Rarely does a story implode as spectacularly as the New York Times’ latest effort to resurrect the claim that Justice Brett Kavanaugh was a teenage sexual predator.
By now, you know the facts: The Times published an excerpt from a forthcoming book alleging that another woman suffered the same form of abuse and objectification from Kavanaugh that was alleged by another accuser, Deborah Ramirez. No sooner had the universe of liberal political observers and politicians worked themselves up into a frenzy than the story fell apart. The woman whose uncorroborated experience supposedly substantiated Ramirez’s uncorroborated assertions wasn’t even the one making these accusations. Rather, they came from a Washington D.C. attorney with conflicts of interest who did not contact the Senate Judiciary Committee during Kavanaugh’s confirmation proceedings. What’s more, she doesn’t even remember the experience that was supposedly so traumatizing—a revelation that was inexplicably omitted from the Times’ original draft.
The resurrection of the controversy involving Kavanaugh’s conduct as a teenager has done the New York Times no favors. Nor has it been a boon to Democrats, who have lost control of the narrative and are turning on one another in a failing bid to restore some semblance of competency.
“I think that, you know, what we have seen, frankly, is we’ve seen a suppression of evidence,” Sen. Kamala Harris told MSNBC host Rachel Maddow. “If the bodies that are charged with actually investigating fail to do it and block it off, or tailor it, I would argue that’s suppression of evidence.” It’s entirely unclear which persons or institutions the senator is alleging withheld evidence, what that evidence might be, or who should have been privy to it. There were no follow-up inquiries from the host, nor should there have been. Why should Maddow take these frivolous accusations more seriously than the senator does herself?
Harris and a number of her fellow Democratic presidential aspirants, including Elizabeth Warren, Bernie Sanders, Beto O’Rourke, Cory Booker, and Julian Castro, have called for the impeachment of Justice Kavanaugh based on the Times reporting. Their assessment of Kavanaugh’s culpability in an alleged assault has not changed even as the original reporting has undergone substantial revisions. And even though the Democratic leaders of the House and Senate judiciary committees have all but dismissed the prospect of impeachment proceedings, Kavanaugh’s critics continue to exaggerate tensions within Democratic ranks.
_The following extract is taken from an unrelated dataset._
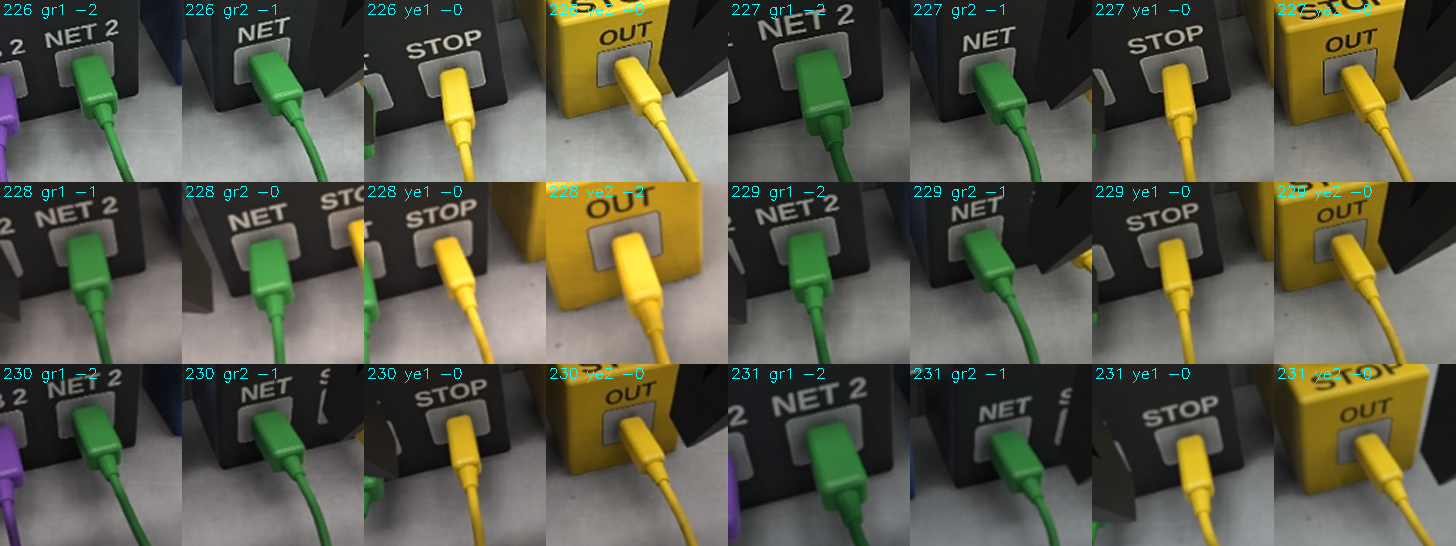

“Sexual predators do not deserve a seat on the nation’s highest court and Brett Kavanaugh’s confirmation process set a dangerous precedent,” read Rep. Ayanna Pressley’s libelous statement announcing the introduction of a resolution to impeach Kavanaugh in the House. “We must demand justice for survivors and hold Kavanaugh accountable for his actions.” Pressley’s have garnered the support of the Democratic Caucus’s most media-starved members, including Reps. Rashida Tlaib, Ilhan Omar, and Alexandria Ocasio-Cortez. Even if it were to pass the House, the Republican-controlled Senate would not vote to convict the justice. And yet, that outcome would suit some of Kavanaugh’s critics just fine. Sen. Harris, for example, confessed that if a resolution to impeach the justice died in the U.S. Senate, it would expose how Mitch McConnell had been “coddling and frankly not holding [the Trump administration] to account.”
Not all Kavanaugh’s harshest detractors are keen to see him removed from the federal bench (if such an outcome was conceivable, which it is not). Last year, Debra Katz, the lead attorney representing Kavanaugh accuser Christine Blasey Ford, told CNN that her client does not want Kavanaugh impeached. And why would she? In April, Katz told a friendly audience that she and Blasey Ford both were partially “motivated” to testify to the effect that Kavanaugh was a sexual abuser because it would affix an “asterisk” next to his name and call into question the legitimacy of any decision he renders to alter the status quo on issues related to abortion rights. What political purpose would it serve them to see Kavanaugh replaced with a justice whose character has not been similarly besmirched?
Not only did the Times reporters manage to further exculpate Kavanaugh by impugning the credibility of his accusers, it further undermined Blasey Ford’s claims by revealing that her star character witness, Leland Keyser, does not believe her friend was assaulted by the justice. What’s more, she contends, her refusal to corroborate Blasey Ford’s assertions resulted in threats and intimidation—a disturbing revelation that those who insist we should “believe women” have faithfully ignored. Indeed, the facts of this case are strikingly irrelevant to those who cling to the article of faith that Kavanaugh’s youth was marred by episodes of sexual misconduct.
The strained efforts by politicians and media outlets to insist that the absence of evidence against Kavanaugh amounts to an indictment of his conduct and character has spilt the Democratic Party, unified their opposition, energized Republican voters, and sacrificed the credibility of the left-leaning news outlets that dedicated themselves to the promotion of a perfidious narrative over the plain and simple truths of the case. It’s a testament to the impenetrability of the bubble in which they operate that Kavanaugh’s harshest critics don’t seem to recognize how badly this is going for them.